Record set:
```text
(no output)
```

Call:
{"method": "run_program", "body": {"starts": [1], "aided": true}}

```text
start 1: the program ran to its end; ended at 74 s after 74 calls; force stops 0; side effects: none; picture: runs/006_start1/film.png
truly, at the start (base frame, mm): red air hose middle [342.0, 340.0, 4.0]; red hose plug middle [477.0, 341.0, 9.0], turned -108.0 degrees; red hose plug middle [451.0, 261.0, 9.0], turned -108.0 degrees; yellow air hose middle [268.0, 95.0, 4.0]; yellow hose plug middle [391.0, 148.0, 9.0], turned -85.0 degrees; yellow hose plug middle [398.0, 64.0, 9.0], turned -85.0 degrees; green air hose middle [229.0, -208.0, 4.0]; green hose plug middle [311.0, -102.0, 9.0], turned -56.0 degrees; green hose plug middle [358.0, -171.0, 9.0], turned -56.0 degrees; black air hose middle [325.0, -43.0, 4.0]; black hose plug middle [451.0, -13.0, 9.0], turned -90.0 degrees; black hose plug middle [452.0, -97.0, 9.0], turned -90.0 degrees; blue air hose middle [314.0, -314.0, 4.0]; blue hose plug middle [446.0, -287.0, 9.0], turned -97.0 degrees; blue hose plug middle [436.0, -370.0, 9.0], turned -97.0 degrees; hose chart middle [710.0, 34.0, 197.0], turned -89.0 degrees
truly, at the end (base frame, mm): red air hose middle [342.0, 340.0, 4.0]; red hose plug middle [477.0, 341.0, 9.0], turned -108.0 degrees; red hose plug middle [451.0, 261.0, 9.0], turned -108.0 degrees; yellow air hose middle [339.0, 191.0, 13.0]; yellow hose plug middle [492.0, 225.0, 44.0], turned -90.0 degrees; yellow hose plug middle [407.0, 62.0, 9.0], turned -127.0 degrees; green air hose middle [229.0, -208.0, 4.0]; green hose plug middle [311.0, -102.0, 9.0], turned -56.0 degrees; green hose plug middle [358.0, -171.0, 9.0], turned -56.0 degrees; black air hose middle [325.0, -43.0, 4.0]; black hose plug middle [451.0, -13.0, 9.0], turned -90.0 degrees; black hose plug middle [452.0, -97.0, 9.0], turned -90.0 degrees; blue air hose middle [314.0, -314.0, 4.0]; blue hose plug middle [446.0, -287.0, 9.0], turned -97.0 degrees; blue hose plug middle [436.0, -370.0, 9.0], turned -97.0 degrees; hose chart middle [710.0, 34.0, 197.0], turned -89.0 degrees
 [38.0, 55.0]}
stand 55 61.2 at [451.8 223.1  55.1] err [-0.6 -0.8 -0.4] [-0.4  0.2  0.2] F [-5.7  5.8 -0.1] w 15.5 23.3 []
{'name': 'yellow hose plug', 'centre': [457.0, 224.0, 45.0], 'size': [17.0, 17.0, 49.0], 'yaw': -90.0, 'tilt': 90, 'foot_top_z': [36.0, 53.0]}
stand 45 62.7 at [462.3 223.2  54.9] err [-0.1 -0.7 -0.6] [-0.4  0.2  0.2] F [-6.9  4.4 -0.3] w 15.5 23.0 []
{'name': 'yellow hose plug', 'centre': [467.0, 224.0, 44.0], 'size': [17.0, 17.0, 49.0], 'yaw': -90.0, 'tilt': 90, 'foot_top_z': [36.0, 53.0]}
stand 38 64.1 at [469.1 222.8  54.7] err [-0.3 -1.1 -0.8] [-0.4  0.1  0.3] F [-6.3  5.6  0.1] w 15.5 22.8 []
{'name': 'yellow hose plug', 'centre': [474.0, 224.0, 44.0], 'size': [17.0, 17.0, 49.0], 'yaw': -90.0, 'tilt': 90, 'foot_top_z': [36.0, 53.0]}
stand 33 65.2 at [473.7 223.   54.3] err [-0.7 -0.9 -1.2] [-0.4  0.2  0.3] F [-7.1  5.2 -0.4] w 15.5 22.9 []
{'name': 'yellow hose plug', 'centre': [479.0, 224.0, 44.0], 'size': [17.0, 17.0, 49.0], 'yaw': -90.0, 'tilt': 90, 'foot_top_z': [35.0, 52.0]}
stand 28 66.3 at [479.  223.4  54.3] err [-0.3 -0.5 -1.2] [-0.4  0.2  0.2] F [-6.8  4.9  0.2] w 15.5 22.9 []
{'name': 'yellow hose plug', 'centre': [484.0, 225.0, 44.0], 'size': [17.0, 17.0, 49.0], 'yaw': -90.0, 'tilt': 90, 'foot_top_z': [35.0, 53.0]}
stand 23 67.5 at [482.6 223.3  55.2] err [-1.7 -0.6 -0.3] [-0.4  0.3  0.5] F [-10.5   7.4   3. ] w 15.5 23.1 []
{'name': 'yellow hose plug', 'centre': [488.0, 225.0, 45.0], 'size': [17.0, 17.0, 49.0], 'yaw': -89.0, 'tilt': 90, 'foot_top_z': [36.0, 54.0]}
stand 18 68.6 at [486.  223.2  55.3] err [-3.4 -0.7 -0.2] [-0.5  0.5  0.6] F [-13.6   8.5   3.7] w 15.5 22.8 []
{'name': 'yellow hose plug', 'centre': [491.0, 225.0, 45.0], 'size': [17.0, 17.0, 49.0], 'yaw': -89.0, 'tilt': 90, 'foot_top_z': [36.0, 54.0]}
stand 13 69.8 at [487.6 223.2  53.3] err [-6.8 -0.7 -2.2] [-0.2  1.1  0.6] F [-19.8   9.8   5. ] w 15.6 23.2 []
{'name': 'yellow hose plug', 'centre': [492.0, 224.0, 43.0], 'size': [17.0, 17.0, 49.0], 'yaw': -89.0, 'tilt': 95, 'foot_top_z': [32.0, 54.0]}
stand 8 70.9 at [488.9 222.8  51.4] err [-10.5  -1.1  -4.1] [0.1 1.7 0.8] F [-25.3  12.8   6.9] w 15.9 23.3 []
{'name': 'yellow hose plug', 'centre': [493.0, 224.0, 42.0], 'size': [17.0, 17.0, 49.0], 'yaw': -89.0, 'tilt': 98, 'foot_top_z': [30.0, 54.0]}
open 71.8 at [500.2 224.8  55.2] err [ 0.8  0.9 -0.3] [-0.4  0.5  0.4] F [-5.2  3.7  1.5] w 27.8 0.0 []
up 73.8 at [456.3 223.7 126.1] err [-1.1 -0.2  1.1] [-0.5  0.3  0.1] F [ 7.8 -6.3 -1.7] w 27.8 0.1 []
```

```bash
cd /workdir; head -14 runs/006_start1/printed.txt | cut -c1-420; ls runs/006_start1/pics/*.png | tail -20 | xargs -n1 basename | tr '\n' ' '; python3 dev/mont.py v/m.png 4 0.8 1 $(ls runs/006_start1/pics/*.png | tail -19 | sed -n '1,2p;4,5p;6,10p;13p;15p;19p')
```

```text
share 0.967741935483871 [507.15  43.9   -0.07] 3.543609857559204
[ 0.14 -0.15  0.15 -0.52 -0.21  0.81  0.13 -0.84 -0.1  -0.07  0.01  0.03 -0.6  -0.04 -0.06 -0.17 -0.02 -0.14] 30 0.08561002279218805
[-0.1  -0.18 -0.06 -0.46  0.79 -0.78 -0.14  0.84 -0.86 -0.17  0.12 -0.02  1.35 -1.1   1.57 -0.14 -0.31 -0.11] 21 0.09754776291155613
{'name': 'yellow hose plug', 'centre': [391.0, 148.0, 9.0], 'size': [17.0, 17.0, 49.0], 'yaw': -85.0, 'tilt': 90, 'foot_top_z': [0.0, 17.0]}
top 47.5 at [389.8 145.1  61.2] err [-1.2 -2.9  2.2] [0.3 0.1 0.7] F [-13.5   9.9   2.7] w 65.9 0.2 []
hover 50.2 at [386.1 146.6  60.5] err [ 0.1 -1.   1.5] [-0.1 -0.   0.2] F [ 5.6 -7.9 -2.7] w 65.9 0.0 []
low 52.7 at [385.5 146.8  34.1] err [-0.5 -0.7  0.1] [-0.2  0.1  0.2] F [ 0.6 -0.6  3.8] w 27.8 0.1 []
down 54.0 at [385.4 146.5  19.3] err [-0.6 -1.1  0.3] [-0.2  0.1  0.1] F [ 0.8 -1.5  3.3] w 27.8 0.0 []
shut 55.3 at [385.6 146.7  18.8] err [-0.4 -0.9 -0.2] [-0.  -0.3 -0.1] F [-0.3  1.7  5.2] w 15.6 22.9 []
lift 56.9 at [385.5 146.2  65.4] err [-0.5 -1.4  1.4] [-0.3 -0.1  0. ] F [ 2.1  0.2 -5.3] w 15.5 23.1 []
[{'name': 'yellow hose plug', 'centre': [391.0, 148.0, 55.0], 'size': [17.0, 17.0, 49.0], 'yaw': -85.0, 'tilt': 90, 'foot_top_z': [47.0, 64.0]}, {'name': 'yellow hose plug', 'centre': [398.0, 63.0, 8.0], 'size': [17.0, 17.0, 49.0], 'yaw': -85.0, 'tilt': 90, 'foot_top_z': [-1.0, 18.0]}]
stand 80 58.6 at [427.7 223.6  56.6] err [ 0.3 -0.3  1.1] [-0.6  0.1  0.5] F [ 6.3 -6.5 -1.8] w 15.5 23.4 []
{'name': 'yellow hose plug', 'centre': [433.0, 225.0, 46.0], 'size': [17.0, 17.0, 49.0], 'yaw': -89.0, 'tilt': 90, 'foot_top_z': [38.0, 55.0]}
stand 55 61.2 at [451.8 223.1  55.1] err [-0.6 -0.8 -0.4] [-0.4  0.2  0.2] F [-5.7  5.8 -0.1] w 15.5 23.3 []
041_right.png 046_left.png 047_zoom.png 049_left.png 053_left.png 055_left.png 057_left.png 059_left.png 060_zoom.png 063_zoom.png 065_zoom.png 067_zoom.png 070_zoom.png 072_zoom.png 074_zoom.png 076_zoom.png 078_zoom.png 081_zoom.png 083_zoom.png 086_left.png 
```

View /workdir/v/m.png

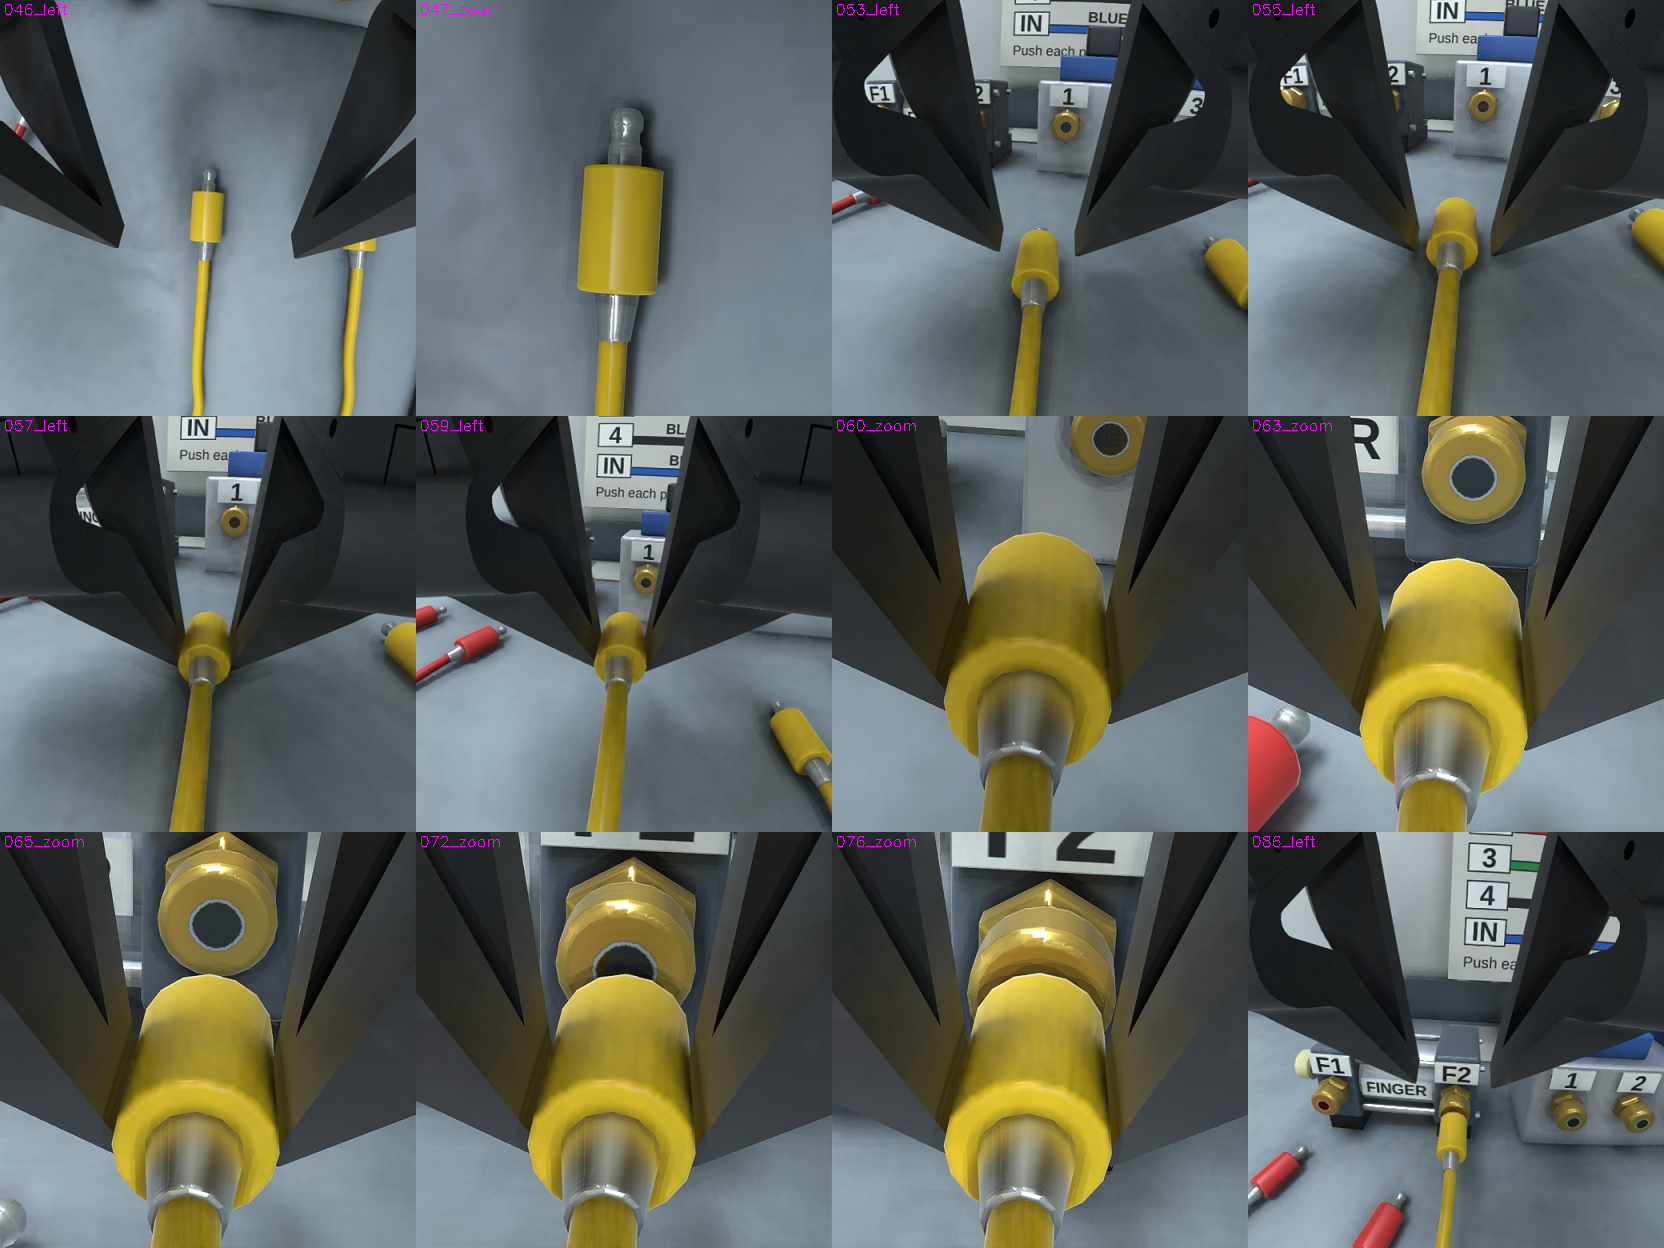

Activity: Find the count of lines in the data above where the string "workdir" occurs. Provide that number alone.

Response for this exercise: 2